Em sua primeira visita de Estado desde que assumiu o poder em junho, Bennett se reunirá na quinta-feira com Biden para tentar ajustar os vínculos com o presidente democrata, que foram tensos com o ex-primeiro-ministro Benjamin Netanyahu, criticado por favorecer o Partido Republicano.

"Atualmente, o principal tema entre os dois países e renovar e reiniciar as relações bilaterais", afirmou à AFP Scott Lasensky, que foi conselheiro do ex-presidente Barack Obama sobre Israel.

Netanyahu irritou os democratas com suas críticas ferrenhas ao acordo nuclear de 2015 entre o Irã e as potências mundiais, negociado pelo governo de Obama quando Biden era vice-presidente.

A aproximação de Netanyahu com o sucessor de Obama, Donald Trump, irritou ainda mais o partido do atual presidente.

O ministro israelense das Relações Exteriores, Yair Lapid, sugeriu uma nova aproximação quando se reuniu em junho com o secretário de Estado americano, Antony Blinken.
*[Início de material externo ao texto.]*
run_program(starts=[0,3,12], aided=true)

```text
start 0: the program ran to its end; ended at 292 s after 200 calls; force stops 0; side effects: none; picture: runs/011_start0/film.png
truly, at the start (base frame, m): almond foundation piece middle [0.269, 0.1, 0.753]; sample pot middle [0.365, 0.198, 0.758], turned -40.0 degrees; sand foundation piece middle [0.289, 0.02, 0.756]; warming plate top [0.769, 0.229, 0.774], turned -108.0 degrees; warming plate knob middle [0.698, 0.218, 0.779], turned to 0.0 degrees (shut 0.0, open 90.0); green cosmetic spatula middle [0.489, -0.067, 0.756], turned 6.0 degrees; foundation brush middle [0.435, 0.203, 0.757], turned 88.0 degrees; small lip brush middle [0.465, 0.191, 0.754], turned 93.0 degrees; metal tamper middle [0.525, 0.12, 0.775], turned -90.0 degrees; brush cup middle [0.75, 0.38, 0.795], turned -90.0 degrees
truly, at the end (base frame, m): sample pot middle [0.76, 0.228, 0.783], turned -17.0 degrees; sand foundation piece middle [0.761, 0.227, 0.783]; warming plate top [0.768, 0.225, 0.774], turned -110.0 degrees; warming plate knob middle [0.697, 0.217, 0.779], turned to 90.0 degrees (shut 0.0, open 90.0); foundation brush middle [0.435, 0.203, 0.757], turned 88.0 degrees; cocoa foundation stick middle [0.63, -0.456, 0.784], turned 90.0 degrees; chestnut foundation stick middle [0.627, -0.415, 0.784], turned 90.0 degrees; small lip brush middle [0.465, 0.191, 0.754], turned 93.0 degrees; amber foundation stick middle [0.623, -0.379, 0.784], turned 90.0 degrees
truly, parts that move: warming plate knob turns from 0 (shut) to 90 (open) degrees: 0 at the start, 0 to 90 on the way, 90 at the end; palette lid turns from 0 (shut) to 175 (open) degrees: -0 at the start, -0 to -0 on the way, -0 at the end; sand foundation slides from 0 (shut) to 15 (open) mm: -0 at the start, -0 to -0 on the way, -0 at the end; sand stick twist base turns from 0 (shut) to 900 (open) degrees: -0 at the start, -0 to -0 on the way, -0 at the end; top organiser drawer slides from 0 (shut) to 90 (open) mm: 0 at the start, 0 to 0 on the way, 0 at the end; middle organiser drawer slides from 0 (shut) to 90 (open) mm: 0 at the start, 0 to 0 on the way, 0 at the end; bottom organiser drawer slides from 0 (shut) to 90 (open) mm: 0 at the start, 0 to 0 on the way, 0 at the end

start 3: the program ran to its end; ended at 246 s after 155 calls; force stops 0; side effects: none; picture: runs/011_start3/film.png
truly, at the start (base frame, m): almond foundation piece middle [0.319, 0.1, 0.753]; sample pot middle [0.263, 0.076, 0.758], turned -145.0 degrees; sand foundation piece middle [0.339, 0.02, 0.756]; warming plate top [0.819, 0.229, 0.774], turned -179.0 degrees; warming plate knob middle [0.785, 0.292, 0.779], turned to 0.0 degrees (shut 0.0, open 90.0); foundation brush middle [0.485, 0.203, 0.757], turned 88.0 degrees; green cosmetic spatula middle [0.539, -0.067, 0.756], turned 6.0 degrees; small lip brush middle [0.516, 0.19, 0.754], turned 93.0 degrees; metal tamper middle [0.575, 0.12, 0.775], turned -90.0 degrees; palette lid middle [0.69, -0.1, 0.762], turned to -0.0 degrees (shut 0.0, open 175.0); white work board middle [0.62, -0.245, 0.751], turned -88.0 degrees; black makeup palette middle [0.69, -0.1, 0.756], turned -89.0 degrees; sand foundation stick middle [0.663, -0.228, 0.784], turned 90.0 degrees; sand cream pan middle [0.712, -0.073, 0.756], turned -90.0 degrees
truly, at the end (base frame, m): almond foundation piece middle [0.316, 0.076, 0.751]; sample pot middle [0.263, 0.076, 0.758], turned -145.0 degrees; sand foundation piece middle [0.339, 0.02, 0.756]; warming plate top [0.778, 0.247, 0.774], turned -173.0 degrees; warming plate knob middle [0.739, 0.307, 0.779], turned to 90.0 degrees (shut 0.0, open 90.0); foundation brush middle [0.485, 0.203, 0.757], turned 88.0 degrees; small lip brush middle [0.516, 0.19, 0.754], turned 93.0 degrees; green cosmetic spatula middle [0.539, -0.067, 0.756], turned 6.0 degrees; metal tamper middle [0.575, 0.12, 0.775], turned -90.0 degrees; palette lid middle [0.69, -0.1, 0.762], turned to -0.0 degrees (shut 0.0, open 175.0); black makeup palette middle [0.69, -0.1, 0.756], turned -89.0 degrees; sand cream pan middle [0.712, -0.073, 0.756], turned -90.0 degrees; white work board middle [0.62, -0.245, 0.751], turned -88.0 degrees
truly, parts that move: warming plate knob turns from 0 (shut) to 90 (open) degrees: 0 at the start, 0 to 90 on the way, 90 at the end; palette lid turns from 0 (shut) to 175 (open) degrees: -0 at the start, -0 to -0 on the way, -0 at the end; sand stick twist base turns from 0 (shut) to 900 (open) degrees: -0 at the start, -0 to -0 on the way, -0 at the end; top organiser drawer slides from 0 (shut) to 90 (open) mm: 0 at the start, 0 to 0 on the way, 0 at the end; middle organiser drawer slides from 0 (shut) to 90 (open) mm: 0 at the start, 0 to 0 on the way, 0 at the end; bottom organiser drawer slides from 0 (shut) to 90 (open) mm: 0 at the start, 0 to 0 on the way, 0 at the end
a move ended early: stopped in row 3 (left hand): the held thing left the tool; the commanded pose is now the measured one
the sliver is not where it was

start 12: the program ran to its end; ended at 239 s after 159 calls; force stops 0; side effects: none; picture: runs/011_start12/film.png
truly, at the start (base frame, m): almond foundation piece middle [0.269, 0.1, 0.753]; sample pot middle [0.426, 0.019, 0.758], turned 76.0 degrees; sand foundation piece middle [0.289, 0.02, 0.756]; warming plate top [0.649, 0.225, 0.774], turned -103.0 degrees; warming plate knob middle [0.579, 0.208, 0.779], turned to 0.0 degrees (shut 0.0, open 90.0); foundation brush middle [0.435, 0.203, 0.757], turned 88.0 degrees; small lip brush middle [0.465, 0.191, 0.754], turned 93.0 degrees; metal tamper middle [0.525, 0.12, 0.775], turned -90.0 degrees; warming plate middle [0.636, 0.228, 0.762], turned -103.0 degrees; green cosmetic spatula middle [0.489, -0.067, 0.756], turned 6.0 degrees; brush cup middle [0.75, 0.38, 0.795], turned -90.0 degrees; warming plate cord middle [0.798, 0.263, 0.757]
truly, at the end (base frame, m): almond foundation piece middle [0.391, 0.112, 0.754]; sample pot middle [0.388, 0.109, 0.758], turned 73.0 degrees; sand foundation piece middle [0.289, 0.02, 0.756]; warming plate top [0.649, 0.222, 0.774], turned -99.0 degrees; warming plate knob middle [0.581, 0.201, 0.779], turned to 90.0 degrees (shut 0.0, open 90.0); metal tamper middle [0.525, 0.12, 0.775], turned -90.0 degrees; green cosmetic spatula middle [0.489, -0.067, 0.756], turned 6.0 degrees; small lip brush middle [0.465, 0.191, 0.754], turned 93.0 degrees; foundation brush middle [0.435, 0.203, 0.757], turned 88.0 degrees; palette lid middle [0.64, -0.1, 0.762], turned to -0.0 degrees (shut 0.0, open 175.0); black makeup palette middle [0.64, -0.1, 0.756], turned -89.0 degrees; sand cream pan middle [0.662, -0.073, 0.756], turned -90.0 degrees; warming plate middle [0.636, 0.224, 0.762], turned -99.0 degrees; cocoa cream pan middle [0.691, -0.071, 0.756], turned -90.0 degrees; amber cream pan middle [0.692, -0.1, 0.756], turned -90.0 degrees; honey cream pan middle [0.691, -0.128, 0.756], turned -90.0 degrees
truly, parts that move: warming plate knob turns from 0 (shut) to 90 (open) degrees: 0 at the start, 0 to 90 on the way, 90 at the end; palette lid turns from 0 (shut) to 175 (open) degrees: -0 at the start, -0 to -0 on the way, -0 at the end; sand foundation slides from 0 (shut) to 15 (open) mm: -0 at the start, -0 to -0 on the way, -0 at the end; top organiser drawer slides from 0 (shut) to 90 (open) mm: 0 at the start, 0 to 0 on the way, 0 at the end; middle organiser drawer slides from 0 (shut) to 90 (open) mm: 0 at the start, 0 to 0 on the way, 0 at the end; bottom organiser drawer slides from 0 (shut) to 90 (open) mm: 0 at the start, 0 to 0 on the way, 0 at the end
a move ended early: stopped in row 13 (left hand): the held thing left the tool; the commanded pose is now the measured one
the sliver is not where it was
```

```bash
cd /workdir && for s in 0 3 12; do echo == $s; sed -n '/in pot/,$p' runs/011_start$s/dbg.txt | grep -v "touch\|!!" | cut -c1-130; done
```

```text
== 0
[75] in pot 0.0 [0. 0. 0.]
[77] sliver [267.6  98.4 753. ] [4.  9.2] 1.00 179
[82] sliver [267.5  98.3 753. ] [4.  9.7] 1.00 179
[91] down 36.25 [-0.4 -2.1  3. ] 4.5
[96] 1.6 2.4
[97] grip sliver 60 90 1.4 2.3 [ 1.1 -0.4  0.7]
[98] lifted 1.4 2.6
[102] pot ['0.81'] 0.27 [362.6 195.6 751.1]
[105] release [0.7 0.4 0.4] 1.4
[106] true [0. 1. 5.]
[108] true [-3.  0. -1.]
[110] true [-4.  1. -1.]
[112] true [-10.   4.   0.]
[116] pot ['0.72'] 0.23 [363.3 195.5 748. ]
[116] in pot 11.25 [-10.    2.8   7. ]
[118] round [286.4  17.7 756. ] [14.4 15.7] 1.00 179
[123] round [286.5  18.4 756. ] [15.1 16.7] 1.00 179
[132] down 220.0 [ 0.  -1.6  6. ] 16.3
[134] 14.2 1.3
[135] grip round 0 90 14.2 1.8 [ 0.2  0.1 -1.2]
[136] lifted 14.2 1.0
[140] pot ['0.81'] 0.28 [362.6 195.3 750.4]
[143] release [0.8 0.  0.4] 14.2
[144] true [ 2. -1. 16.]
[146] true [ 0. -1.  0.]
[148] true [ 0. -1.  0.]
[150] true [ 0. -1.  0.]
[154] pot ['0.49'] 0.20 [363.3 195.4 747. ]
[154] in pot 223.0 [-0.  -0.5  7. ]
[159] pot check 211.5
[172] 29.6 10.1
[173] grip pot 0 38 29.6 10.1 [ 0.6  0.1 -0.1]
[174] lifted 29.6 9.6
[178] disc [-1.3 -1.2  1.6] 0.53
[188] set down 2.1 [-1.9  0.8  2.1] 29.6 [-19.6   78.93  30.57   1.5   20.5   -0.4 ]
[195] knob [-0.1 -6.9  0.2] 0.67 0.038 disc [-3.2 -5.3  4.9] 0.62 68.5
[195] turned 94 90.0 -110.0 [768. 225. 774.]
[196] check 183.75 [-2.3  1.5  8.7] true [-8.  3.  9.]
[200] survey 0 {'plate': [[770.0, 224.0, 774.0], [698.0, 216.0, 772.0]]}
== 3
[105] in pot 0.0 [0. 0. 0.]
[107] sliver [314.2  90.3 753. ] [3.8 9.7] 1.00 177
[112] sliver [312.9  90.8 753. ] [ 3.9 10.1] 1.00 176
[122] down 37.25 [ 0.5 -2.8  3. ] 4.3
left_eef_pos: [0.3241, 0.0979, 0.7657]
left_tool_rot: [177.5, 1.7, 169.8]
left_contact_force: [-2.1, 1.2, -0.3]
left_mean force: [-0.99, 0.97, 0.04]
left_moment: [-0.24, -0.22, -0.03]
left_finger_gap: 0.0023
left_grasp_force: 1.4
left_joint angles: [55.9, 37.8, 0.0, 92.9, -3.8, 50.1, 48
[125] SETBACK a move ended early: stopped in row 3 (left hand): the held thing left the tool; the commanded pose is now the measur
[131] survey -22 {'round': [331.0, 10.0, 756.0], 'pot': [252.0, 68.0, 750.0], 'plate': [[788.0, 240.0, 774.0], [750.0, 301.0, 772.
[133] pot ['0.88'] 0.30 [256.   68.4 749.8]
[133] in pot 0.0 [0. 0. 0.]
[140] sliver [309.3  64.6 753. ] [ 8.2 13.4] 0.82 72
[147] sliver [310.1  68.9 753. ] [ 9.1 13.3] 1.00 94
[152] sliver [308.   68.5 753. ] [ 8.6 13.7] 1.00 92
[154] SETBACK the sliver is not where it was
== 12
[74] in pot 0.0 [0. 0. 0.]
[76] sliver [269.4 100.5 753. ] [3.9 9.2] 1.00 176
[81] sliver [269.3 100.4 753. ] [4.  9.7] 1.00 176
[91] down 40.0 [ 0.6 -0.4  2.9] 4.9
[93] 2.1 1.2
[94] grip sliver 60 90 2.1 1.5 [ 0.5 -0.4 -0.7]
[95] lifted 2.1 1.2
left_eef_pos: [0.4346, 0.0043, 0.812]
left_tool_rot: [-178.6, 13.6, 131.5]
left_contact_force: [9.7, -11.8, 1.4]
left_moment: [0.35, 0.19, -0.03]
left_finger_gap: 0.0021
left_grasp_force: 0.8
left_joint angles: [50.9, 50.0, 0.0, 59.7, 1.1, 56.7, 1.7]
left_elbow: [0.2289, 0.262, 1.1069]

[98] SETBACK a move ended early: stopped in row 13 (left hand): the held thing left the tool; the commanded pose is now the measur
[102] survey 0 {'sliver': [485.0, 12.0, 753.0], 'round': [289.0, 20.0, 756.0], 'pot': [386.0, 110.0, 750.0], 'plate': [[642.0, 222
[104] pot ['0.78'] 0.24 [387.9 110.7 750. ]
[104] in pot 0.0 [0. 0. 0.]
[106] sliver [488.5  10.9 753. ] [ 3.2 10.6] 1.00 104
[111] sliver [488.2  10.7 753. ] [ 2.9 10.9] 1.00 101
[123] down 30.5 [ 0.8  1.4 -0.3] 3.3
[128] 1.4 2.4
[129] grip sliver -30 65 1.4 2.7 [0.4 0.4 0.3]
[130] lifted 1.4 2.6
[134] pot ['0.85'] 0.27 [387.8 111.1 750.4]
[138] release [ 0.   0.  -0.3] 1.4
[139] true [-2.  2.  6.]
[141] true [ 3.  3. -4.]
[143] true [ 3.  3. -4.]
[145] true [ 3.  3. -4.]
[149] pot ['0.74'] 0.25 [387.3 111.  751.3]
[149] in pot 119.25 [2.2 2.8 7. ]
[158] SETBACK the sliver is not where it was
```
"Nos últimos anos foram cometidos erros. A posição bipartidária de Israel sofreu. Vamos consertar esses erros juntos", disse Lapid na ocasião.

Embora Bennett procure acalmar as águas diplomáticas, ele permanece firmemente contrário ao acordo com o Irã, que permitiu suspender as sanções contra o regime de Teerã em troca de um freio no programa nuclear do país.

O Irã insiste que seu programa é pacífico, mas deixou de cumprir de maneira paulatina seus compromissos cruciais, inclusive sobre o enriquecimento de urânio, em resposta à saída dos Estados Unidos do acordo de 2018 e à retomada de sanções pelo governo Trump.

"Eu direi ao presidente Biden que é tempo de parar os iranianos (...) não de jogar um colete salva-vidas para eles com o retorno a um acordo nuclear expirado", afirmou no domingo o primeiro-ministro de 49 anos.

Sua reunião com Biden, de 78 anos, acontece dois meses depois do colapso das negociações em Viena para resgatar o acordo nuclear.

Bennett lidera uma coalizão heterogênea que vai de partidos moderados a outros de linha dura, como o dele, e evita o tema palestino: ele se concentra em questões de consenso, como saúde e economia.

Shira Efron, do Instituto de Estudos de Segurança Nacional, de Tel Aviv, afirmou que o governo Biden tem ambições modestas, centradas principalmente em desfazer algumas medidas de Trump em favor de Israel.

O governo de Biden retomou o pagamento de milhões de dólares de financiamento para os palestinos que Trump havia interrompido, incluindo recursos para a Agência das Nações Unidas para os Refugiados Palestinos (UNRWA).